Public Execution Reported in Afghanistan

Public Execution Reported in Afghanistan

( – The situation in Afghanistan has deteriorated ever since the US withdrew forces in 2021. In February 2020, former President Donald Trump brokered an agreement to withdraw remaining US forces from Afghanistan by May 1, 2021. He negotiated the terms with Taliban leadership but excluded the Afghan government from the talks.

Incoming President Joe Biden extended the deadline until August 31, 2021. The president assured Americans in a July 2021 speech that a Taliban takeover of the country wasn’t “inevitable.” However, by the end of the American withdrawal, the Taliban effectively controlled Afghanistan.

A recently updated report by the Council on Foreign Relations (CFR) said the fundamentalist group had “imposed a harsh interpretation of Islamic law” on the country despite its earlier pledge to respect the rights of women and minority groups.

The CFR determined that Taliban rule threatens Afghan citizens’ “civil and political rights,” returning the country to the days of its “brutal rule in the late 1990s.” Likewise, the United Nations Assistance Mission in Afghanistan documented accusations of numerous human rights violations, including “extrajudicial killings, torture… arbitrary arrests and detentions.” It also reported on abuses against Afghan women and girls.

Similarly, the New York-based Committee to Protect Journalists (CPJ) issued a special report detailing the Taliban’s alleged efforts to threaten, beat, and censor journalists and otherwise restrict press freedoms.
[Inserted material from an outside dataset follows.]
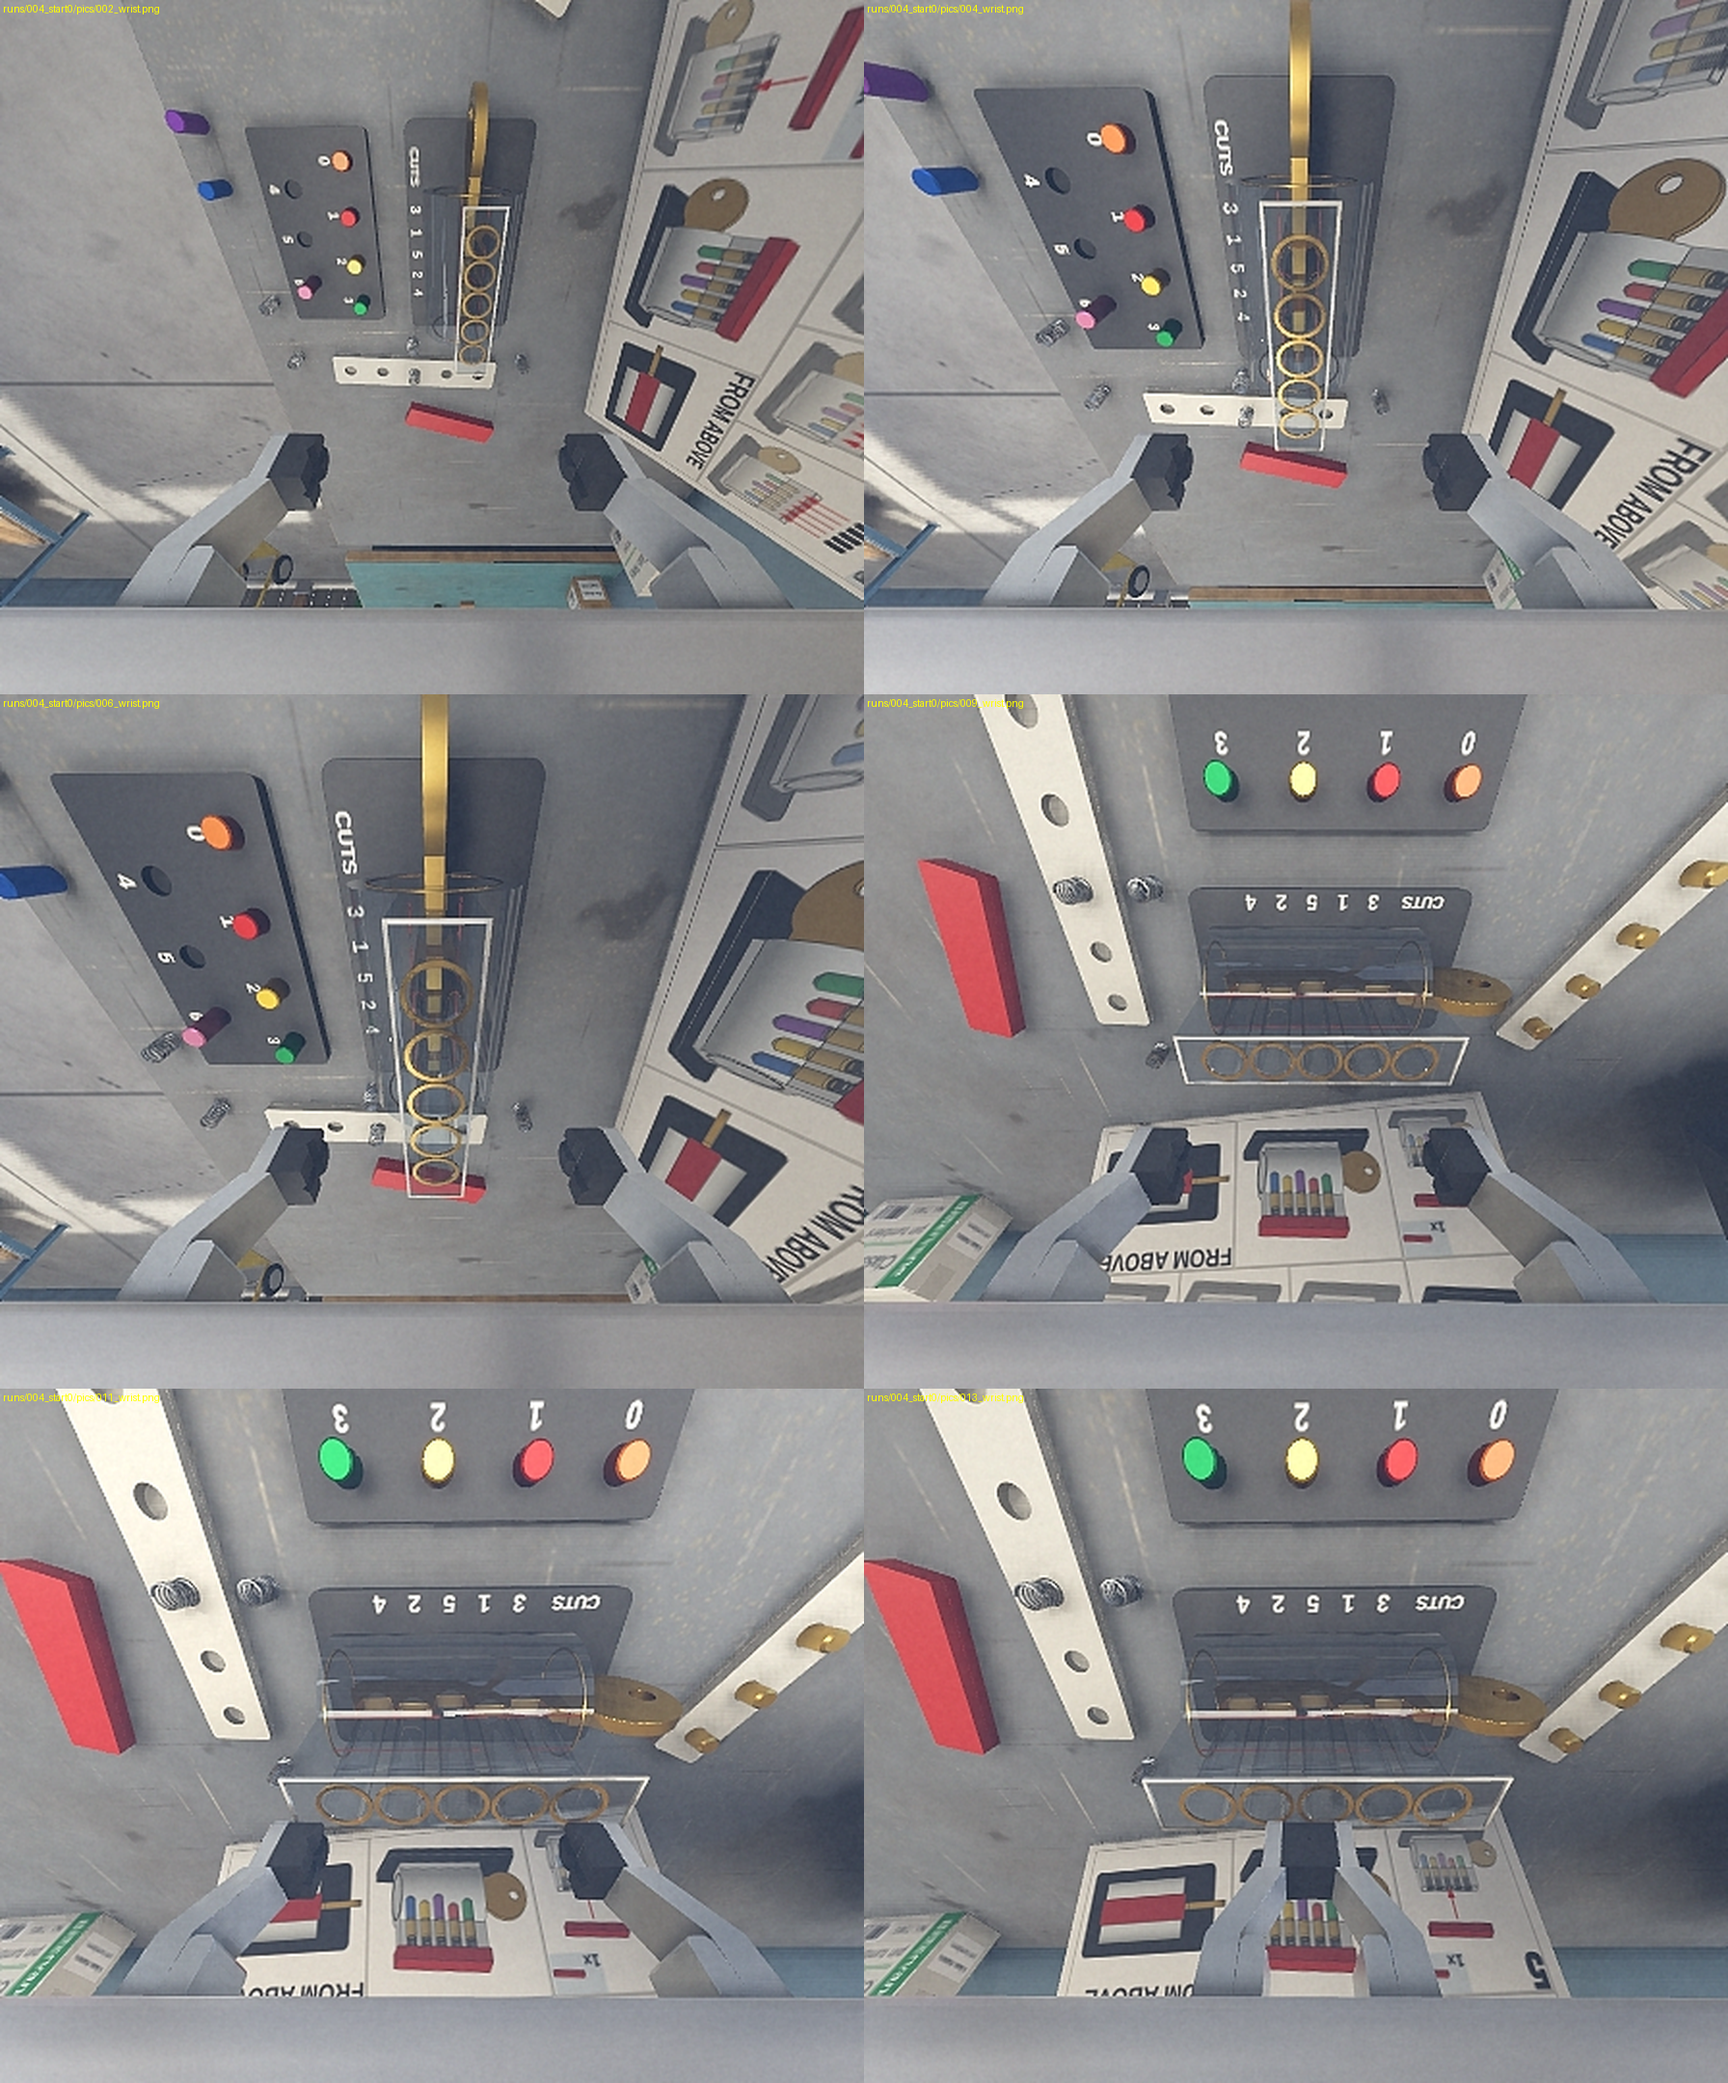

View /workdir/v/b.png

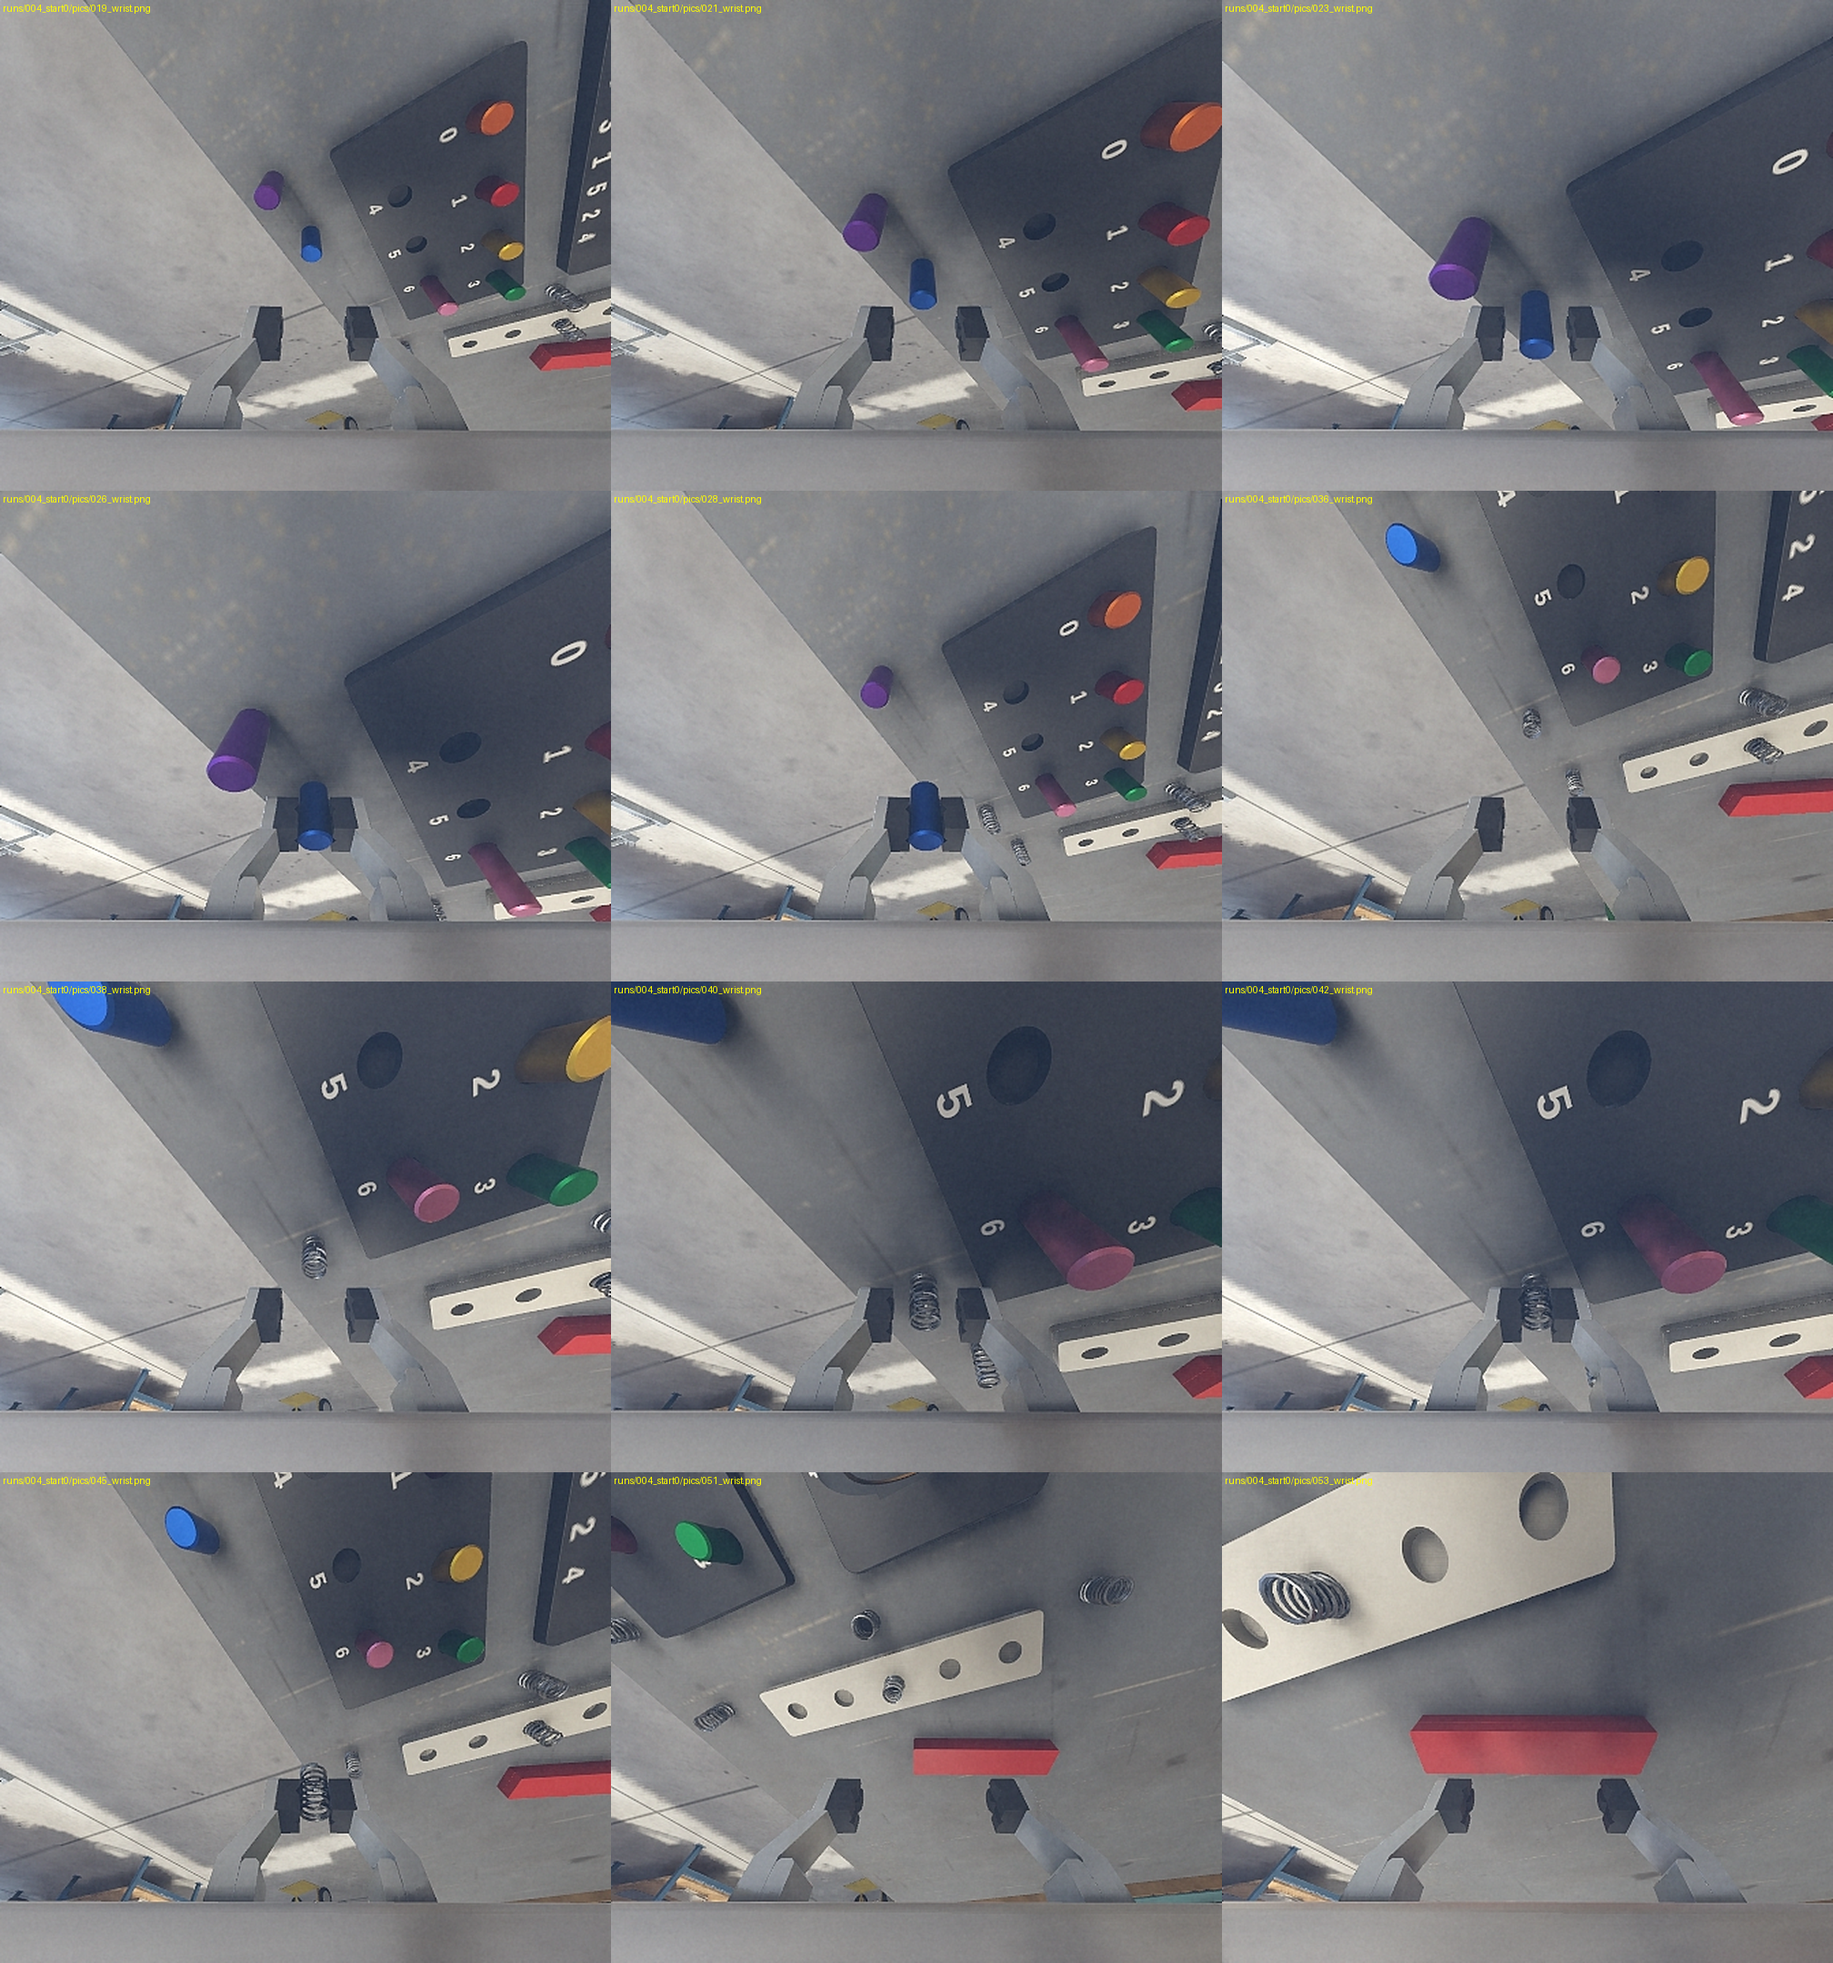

A recent report indicated the Taliban carried out its first known public execution since taking over the country, although Taliban troops have allegedly killed untold numbers of Afghans and foreigners.

Taliban Holds First Public Execution Since Taking Over Afghanistan

On December 7, the Afghan government’s official media outlet, the Bakhtar News Agency, reported that officials carried out the first “sentence of retribution,” or Qisas (an Islamic word meaning “eye for an eye” or “retaliation in kind”), since the Taliban seized control of the country.

Citing Taliban spokesperson Mawlavi Zabihullah Mujahid, the news agency reported how several officials of the recently reestablished Islamic Emirate of Afghanistan attended the “ceremony,” including the nation’s chief justice and the deputy prime minister for economics.

Mujahid posted extensively about the execution on his Twitter page. He posted a copy of the order of execution issued by the Supreme Court of the Islamic Emirate imposed on “one murderer,” identified as Tajmir, who was “the son of Gulam Sarwar,” a resident of Jalwarha Village in Herat province.

Tajmir reportedly killed a man named “Mustafa, son of Abdul Rahman,” in Farah Province roughly five years ago after stealing his motorcycle and phone, according to the execution order. Three different courts upheld the conviction, and the leader of the Islamic Emirate, His Highness Amir al Mu’minin, issued the final order of death on him in keeping with Sharia law’s standing on retribution related to murder.

Mujahid posted an additional tweet saying that the victim’s father performed the execution by shooting Tajmir three times. The spokesperson also posted a short clip of the victim’s mother expressing her satisfaction that justice had been served on her son’s behalf.